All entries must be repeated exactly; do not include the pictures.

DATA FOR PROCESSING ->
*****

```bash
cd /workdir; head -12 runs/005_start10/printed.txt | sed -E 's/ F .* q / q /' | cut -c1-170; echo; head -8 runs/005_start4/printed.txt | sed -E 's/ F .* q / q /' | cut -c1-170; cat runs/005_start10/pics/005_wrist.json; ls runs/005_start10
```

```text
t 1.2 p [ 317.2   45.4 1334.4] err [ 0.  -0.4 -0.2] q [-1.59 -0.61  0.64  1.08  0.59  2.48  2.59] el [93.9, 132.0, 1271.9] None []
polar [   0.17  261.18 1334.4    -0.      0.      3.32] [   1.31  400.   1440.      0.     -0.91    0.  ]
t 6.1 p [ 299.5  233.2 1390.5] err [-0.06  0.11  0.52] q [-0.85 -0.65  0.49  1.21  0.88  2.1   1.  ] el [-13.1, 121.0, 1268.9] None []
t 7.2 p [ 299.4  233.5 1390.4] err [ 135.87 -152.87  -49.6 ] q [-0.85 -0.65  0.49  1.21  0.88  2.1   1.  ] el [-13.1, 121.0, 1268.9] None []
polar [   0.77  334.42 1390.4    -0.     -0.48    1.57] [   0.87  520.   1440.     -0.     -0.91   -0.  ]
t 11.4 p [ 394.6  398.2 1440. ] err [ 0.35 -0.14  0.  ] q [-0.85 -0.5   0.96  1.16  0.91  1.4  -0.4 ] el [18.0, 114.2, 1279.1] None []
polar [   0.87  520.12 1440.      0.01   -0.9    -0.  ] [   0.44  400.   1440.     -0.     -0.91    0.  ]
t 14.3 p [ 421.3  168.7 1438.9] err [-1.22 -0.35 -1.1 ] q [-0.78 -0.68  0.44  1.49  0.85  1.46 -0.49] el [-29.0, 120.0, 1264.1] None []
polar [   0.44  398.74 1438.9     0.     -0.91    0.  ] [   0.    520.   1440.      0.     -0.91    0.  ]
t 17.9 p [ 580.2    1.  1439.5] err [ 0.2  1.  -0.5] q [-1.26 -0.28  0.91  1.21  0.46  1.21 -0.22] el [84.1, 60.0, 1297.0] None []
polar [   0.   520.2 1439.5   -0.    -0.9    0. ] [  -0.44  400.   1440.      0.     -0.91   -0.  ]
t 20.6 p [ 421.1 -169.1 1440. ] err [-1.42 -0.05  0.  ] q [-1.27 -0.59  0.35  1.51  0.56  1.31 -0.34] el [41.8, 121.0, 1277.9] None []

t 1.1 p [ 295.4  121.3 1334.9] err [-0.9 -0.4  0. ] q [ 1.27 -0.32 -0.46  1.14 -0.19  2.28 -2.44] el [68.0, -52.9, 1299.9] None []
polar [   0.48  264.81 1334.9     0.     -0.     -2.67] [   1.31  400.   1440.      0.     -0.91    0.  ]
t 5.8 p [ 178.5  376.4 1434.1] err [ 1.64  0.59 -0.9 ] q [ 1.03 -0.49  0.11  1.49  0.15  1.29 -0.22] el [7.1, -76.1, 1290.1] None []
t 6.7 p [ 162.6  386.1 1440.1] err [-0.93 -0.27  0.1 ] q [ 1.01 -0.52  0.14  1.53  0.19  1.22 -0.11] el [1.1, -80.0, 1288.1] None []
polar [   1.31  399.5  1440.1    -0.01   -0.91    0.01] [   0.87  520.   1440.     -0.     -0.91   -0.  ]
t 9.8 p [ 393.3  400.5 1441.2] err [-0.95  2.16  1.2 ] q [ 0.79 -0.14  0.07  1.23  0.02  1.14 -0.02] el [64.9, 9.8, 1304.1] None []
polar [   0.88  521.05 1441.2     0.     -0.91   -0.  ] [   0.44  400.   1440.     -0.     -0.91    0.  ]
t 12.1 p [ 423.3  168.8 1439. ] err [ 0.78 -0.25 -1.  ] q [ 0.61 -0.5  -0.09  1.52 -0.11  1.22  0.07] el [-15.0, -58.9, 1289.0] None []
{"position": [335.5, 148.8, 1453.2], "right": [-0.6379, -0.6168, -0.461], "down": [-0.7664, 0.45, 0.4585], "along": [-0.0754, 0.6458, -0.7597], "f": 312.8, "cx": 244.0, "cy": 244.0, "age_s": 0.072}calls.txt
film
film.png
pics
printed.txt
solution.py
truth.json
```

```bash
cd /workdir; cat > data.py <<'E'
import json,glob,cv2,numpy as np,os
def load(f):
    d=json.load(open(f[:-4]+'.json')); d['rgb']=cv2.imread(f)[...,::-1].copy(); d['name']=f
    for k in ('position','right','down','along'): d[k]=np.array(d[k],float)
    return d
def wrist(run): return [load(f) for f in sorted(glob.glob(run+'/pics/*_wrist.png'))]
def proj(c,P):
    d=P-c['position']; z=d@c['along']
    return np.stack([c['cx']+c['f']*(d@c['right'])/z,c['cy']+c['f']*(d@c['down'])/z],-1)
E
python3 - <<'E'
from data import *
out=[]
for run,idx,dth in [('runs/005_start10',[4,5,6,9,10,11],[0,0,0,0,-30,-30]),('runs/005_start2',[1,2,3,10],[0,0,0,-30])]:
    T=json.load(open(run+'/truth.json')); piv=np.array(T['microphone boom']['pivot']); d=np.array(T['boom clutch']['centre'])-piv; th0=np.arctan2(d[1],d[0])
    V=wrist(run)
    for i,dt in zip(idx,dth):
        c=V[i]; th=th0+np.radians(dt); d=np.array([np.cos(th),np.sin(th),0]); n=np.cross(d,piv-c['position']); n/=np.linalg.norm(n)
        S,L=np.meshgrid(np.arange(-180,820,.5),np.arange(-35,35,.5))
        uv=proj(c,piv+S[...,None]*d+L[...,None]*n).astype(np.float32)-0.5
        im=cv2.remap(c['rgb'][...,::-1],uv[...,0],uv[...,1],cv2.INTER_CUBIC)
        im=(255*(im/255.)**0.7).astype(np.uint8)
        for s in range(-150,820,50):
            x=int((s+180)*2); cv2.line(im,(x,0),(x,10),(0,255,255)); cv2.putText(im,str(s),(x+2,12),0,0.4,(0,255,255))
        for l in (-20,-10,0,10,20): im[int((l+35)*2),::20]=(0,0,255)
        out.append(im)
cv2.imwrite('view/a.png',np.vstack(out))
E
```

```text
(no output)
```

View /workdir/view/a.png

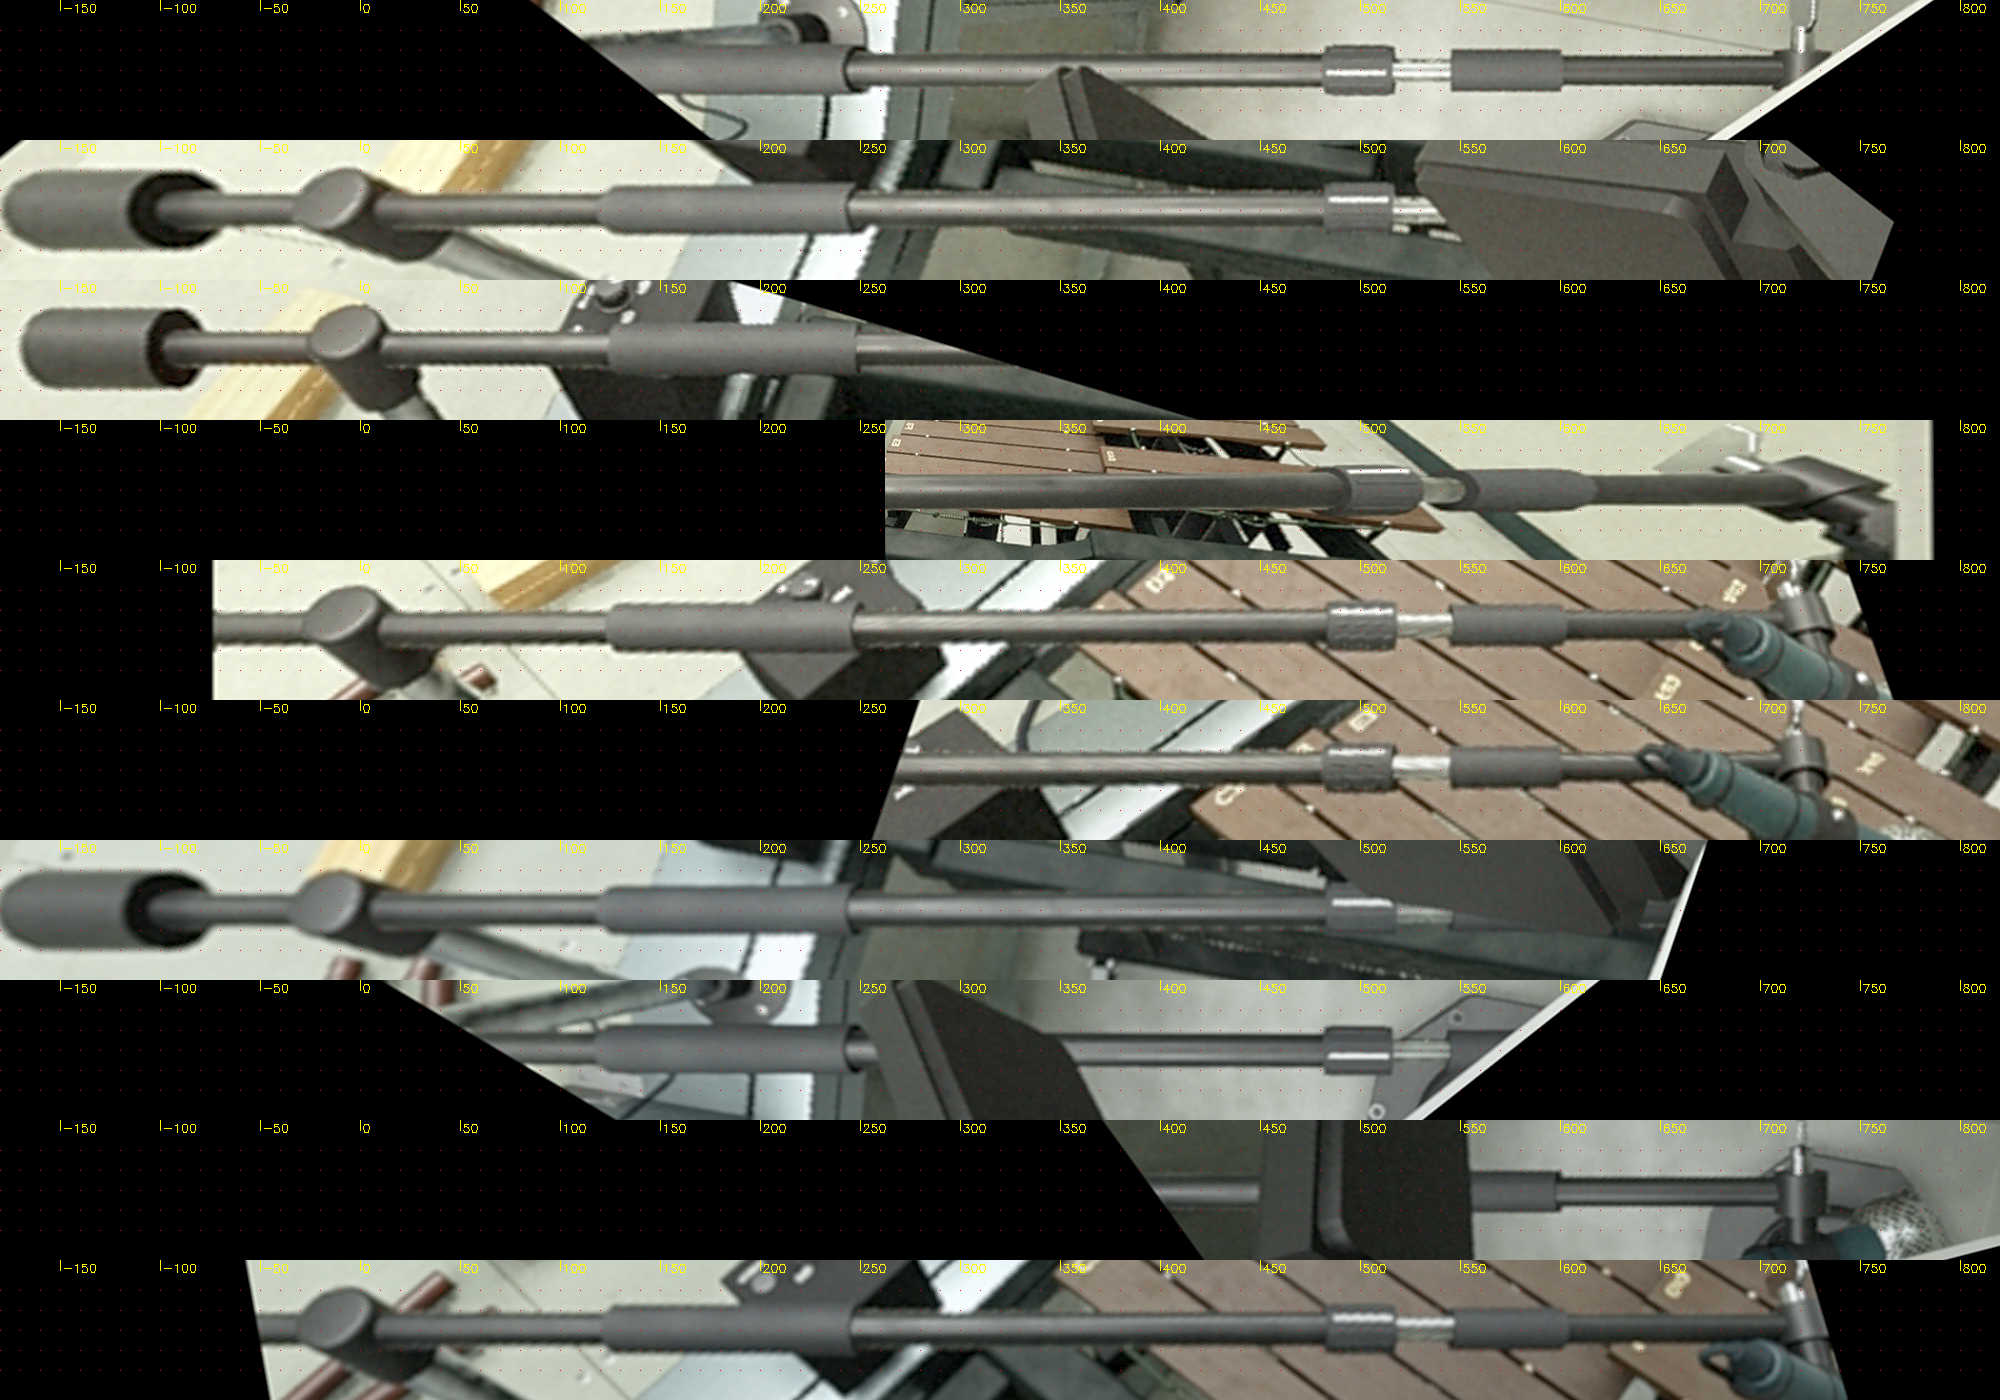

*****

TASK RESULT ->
```bash
cd /workdir; head -12 runs/005_start10/printed.txt | sed -E 's/ F .* q / q /' | cut -c1-170; echo; head -8 runs/005_start4/printed.txt | sed -E 's/ F .* q / q /' | cut -c1-170; cat runs/005_start10/pics/005_wrist.json; ls runs/005_start10
```

```text
t 1.2 p [ 317.2   45.4 1334.4] err [ 0.  -0.4 -0.2] q [-1.59 -0.61  0.64  1.08  0.59  2.48  2.59] el [93.9, 132.0, 1271.9] None []
polar [   0.17  261.18 1334.4    -0.      0.      3.32] [   1.31  400.   1440.      0.     -0.91    0.  ]
t 6.1 p [ 299.5  233.2 1390.5] err [-0.06  0.11  0.52] q [-0.85 -0.65  0.49  1.21  0.88  2.1   1.  ] el [-13.1, 121.0, 1268.9] None []
t 7.2 p [ 299.4  233.5 1390.4] err [ 135.87 -152.87  -49.6 ] q [-0.85 -0.65  0.49  1.21  0.88  2.1   1.  ] el [-13.1, 121.0, 1268.9] None []
polar [   0.77  334.42 1390.4    -0.     -0.48    1.57] [   0.87  520.   1440.     -0.     -0.91   -0.  ]
t 11.4 p [ 394.6  398.2 1440. ] err [ 0.35 -0.14  0.  ] q [-0.85 -0.5   0.96  1.16  0.91  1.4  -0.4 ] el [18.0, 114.2, 1279.1] None []
polar [   0.87  520.12 1440.      0.01   -0.9    -0.  ] [   0.44  400.   1440.     -0.     -0.91    0.  ]
t 14.3 p [ 421.3  168.7 1438.9] err [-1.22 -0.35 -1.1 ] q [-0.78 -0.68  0.44  1.49  0.85  1.46 -0.49] el [-29.0, 120.0, 1264.1] None []
polar [   0.44  398.74 1438.9     0.     -0.91    0.  ] [   0.    520.   1440.      0.     -0.91    0.  ]
t 17.9 p [ 580.2    1.  1439.5] err [ 0.2  1.  -0.5] q [-1.26 -0.28  0.91  1.21  0.46  1.21 -0.22] el [84.1, 60.0, 1297.0] None []
polar [   0.   520.2 1439.5   -0.    -0.9    0. ] [  -0.44  400.   1440.      0.     -0.91   -0.  ]
t 20.6 p [ 421.1 -169.1 1440. ] err [-1.42 -0.05  0.  ] q [-1.27 -0.59  0.35  1.51  0.56  1.31 -0.34] el [41.8, 121.0, 1277.9] None []

t 1.1 p [ 295.4  121.3 1334.9] err [-0.9 -0.4  0. ] q [ 1.27 -0.32 -0.46  1.14 -0.19  2.28 -2.44] el [68.0, -52.9, 1299.9] None []
polar [   0.48  264.81 1334.9     0.     -0.     -2.67] [   1.31  400.   1440.      0.     -0.91    0.  ]
t 5.8 p [ 178.5  376.4 1434.1] err [ 1.64  0.59 -0.9 ] q [ 1.03 -0.49  0.11  1.49  0.15  1.29 -0.22] el [7.1, -76.1, 1290.1] None []
t 6.7 p [ 162.6  386.1 1440.1] err [-0.93 -0.27  0.1 ] q [ 1.01 -0.52  0.14  1.53  0.19  1.22 -0.11] el [1.1, -80.0, 1288.1] None []
polar [   1.31  399.5  1440.1    -0.01   -0.91    0.01] [   0.87  520.   1440.     -0.     -0.91   -0.  ]
t 9.8 p [ 393.3  400.5 1441.2] err [-0.95  2.16  1.2 ] q [ 0.79 -0.14  0.07  1.23  0.02  1.14 -0.02] el [64.9, 9.8, 1304.1] None []
polar [   0.88  521.05 1441.2     0.     -0.91   -0.  ] [   0.44  400.   1440.     -0.     -0.91    0.  ]
t 12.1 p [ 423.3  168.8 1439. ] err [ 0.78 -0.25 -1.  ] q [ 0.61 -0.5  -0.09  1.52 -0.11  1.22  0.07] el [-15.0, -58.9, 1289.0] None []
{"position": [335.5, 148.8, 1453.2], "right": [-0.6379, -0.6168, -0.461], "down": [-0.7664, 0.45, 0.4585], "along": [-0.0754, 0.6458, -0.7597], "f": 312.8, "cx": 244.0, "cy": 244.0, "age_s": 0.072}calls.txt
film
film.png
pics
printed.txt
solution.py
truth.json
```

```bash
cd /workdir; cat > data.py <<'E'
import json,glob,cv2,numpy as np,os
def load(f):
    d=json.load(open(f[:-4]+'.json')); d['rgb']=cv2.imread(f)[...,::-1].copy(); d['name']=f
    for k in ('position','right','down','along'): d[k]=np.array(d[k],float)
    return d
def wrist(run): return [load(f) for f in sorted(glob.glob(run+'/pics/*_wrist.png'))]
def proj(c,P):
    d=P-c['position']; z=d@c['along']
    return np.stack([c['cx']+c['f']*(d@c['right'])/z,c['cy']+c['f']*(d@c['down'])/z],-1)
E
python3 - <<'E'
from data import *
out=[]
for run,idx,dth in [('runs/005_start10',[4,5,6,9,10,11],[0,0,0,0,-30,-30]),('runs/005_start2',[1,2,3,10],[0,0,0,-30])]:
    T=json.load(open(run+'/truth.json')); piv=np.array(T['microphone boom']['pivot']); d=np.array(T['boom clutch']['centre'])-piv; th0=np.arctan2(d[1],d[0])
    V=wrist(run)
    for i,dt in zip(idx,dth):
        c=V[i]; th=th0+np.radians(dt); d=np.array([np.cos(th),np.sin(th),0]); n=np.cross(d,piv-c['position']); n/=np.linalg.norm(n)
        S,L=np.meshgrid(np.arange(-180,820,.5),np.arange(-35,35,.5))
        uv=proj(c,piv+S[...,None]*d+L[...,None]*n).astype(np.float32)-0.5
        im=cv2.remap(c['rgb'][...,::-1],uv[...,0],uv[...,1],cv2.INTER_CUBIC)
        im=(255*(im/255.)**0.7).astype(np.uint8)
        for s in range(-150,820,50):
            x=int((s+180)*2); cv2.line(im,(x,0),(x,10),(0,255,255)); cv2.putText(im,str(s),(x+2,12),0,0.4,(0,255,255))
        for l in (-20,-10,0,10,20): im[int((l+35)*2),::20]=(0,0,255)
        out.append(im)
cv2.imwrite('view/a.png',np.vstack(out))
E
```

```text
(no output)
```

View /workdir/view/a.png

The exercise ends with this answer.